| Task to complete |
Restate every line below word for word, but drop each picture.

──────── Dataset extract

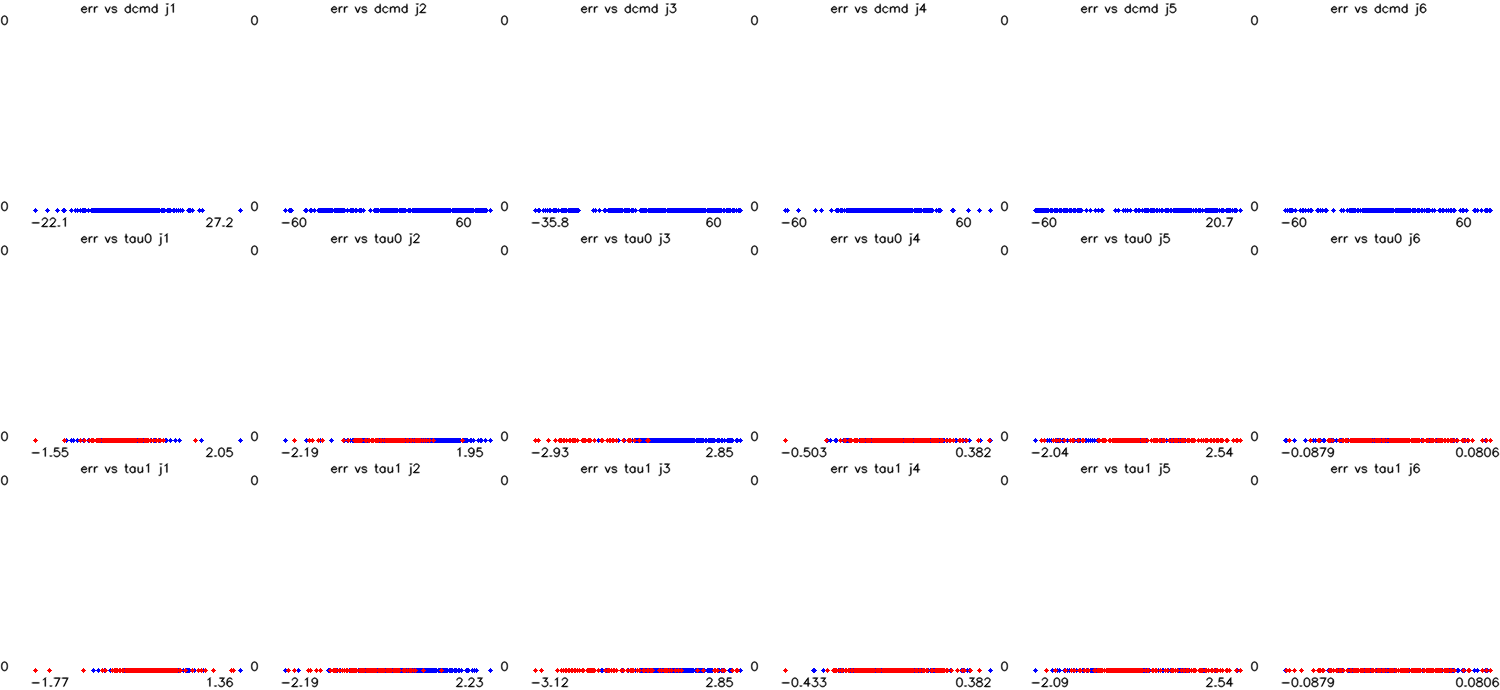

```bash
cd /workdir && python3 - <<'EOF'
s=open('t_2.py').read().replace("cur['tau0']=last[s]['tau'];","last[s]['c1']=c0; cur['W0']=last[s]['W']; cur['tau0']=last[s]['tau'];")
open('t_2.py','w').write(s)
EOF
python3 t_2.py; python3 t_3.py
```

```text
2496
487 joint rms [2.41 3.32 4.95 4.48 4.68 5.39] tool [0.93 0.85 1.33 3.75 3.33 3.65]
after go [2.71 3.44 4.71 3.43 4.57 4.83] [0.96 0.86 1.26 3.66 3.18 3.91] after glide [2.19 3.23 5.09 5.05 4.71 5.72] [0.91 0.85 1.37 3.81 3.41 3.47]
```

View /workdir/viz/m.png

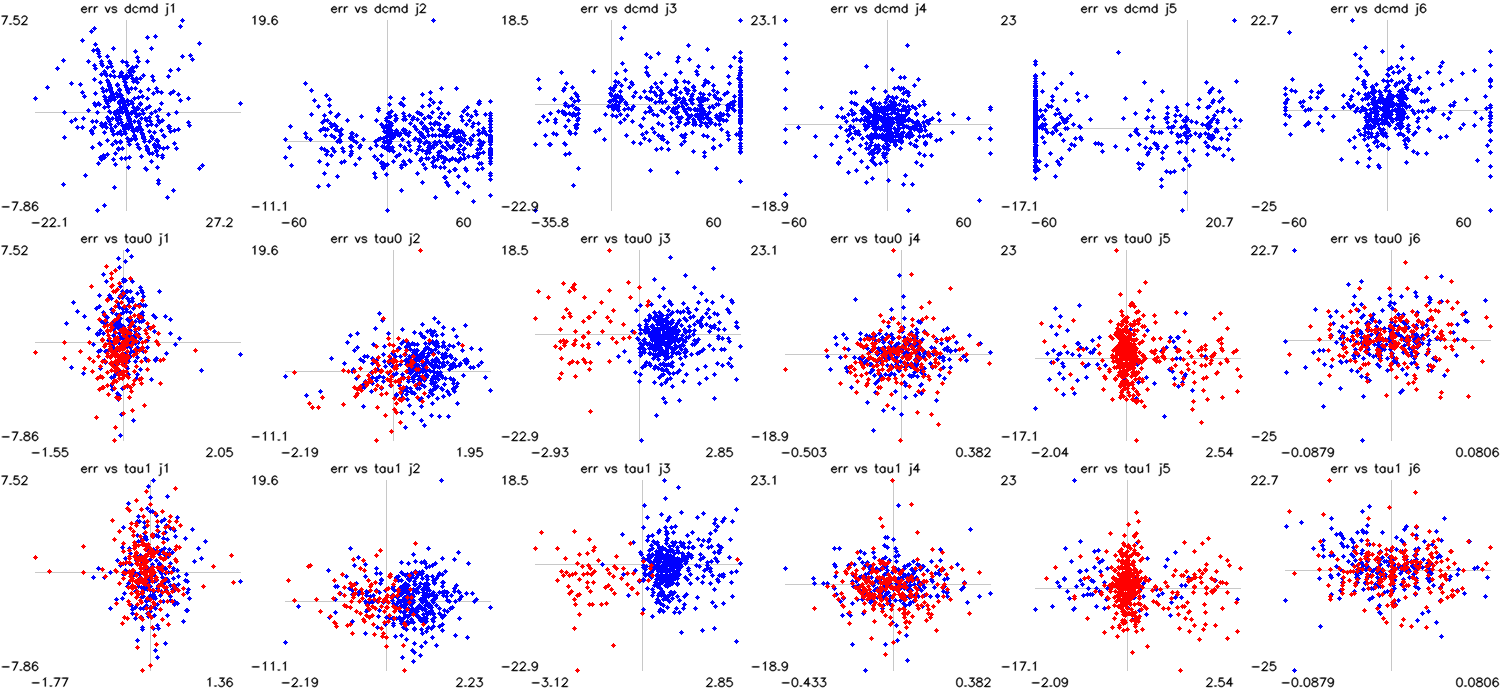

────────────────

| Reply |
```bash
cd /workdir && python3 - <<'EOF'
s=open('t_2.py').read().replace("cur['tau0']=last[s]['tau'];","last[s]['c1']=c0; cur['W0']=last[s]['W']; cur['tau0']=last[s]['tau'];")
open('t_2.py','w').write(s)
EOF
python3 t_2.py; python3 t_3.py
```

```text
2496
487 joint rms [2.41 3.32 4.95 4.48 4.68 5.39] tool [0.93 0.85 1.33 3.75 3.33 3.65]
after go [2.71 3.44 4.71 3.43 4.57 4.83] [0.96 0.86 1.26 3.66 3.18 3.91] after glide [2.19 3.23 5.09 5.05 4.71 5.72] [0.91 0.85 1.37 3.81 3.41 3.47]
```

View /workdir/viz/m.png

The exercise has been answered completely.